I can tell you, it's devastating. My grandfather survived the 1900 Galveston hurricane that killed 10,000 people.

CAVUTO: Oh, wow.

MCCAUL: But this one, fortunately, loss of life hasn't been near that scale.

But I can tell you, in terms of damage, property damage, and the impact on so many lives, this is a massive natural disaster.

CAVUTO: You know, obviously, it is going to go in the record books in terms of damages. But that doesn't really tell the entire story.

There's some inspiring stories that have come out of this, but even limits to these volunteer stories that have heard, the Cajun Navy and those from Louisiana and in Texas itself trying to rescue people from their homes and all.

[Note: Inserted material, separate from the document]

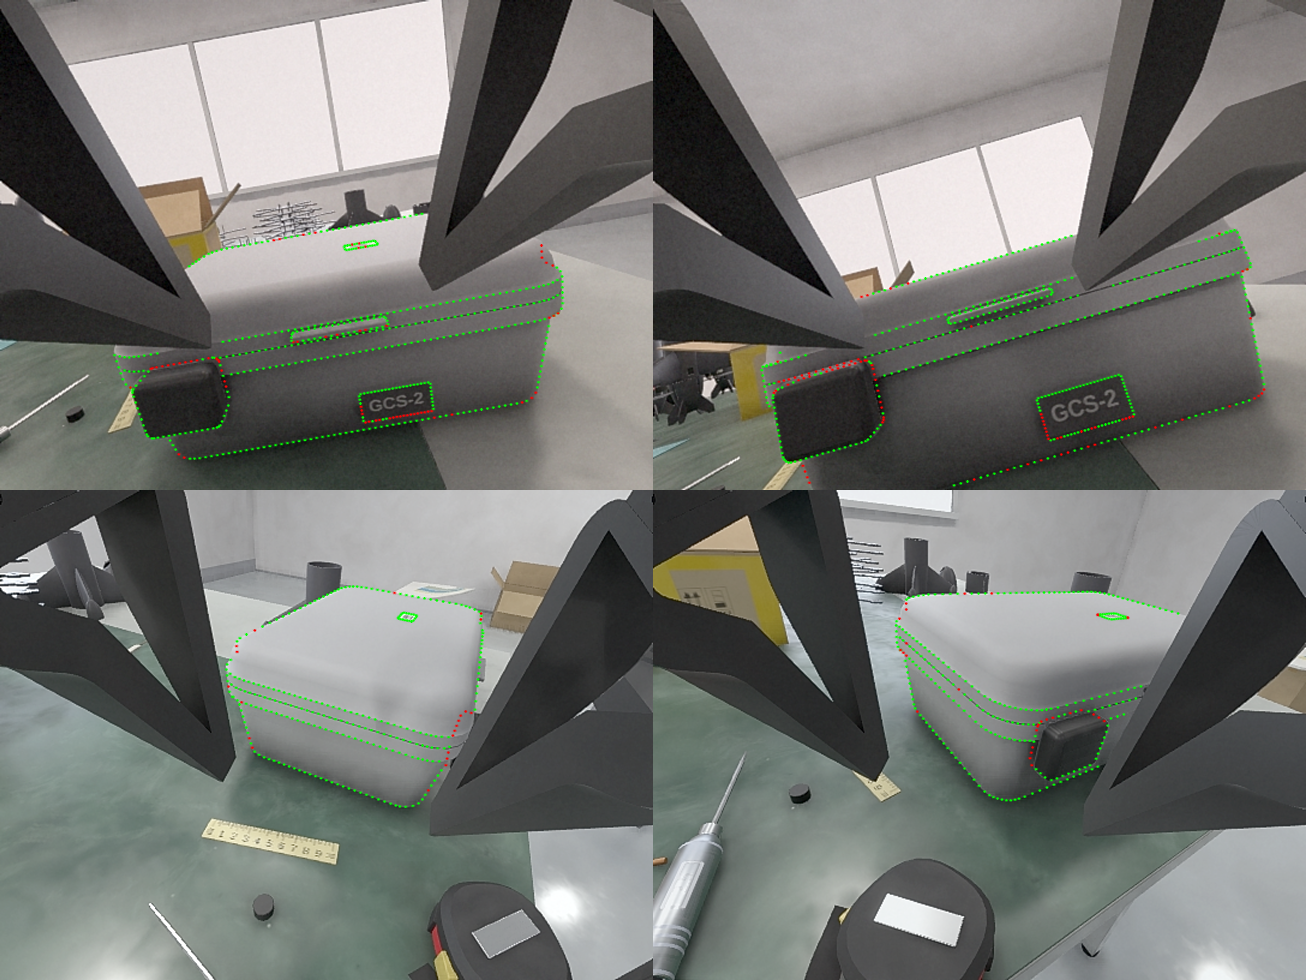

But I'm sure capacity at shelters and where a lot of these evacuees have gone, you must be running at wits' end here. Red Cross directors have been telling me much the same. Every new facility they open is a facility that is quickly filled.

How long do you see these places being filled with evacuee, especially if it looks like just this water coming back and receding could be a multi-week development?

MCCAUL: Well, it's going to be multi-month to a year.

We have so many homes underwater. And Reliant Stadium, we're putting out 10,000 beds there. People have to be relocated. I have got the National Guard at the Katy High School outside of Houston, Texas. This is going to be a long-term recovery.

We have -- I think we're starting to get out of the search-and-rescue phase. And let me just say, to your point, there's just countless untold stories of heroic acts of bravery, saving lives.

And I have seen these people firsthand. And they come -- not just Texans saving Texans, but it's also people from California, Nebraska, Ohio, just all over the nation coming to Texas to save lives.

And I think now we're moving into what is being called the rebuilding phase. We are going to have to take the debris recovery and rebuild Texas. And we want to build it back better than ever. But it's going to take a long time to recover from this.

CAVUTO: Congressman, thank you. I know you're taking in quite a bit.
But, again, it's just amazing.

Mike McCaul, the House Homeland Security chairman, a Texas congressman.

Did not know that about his grandfather, 1900 disaster that goes down really as the greatest loss of life in this country back in 1900, when better than 8,000 lost their lives.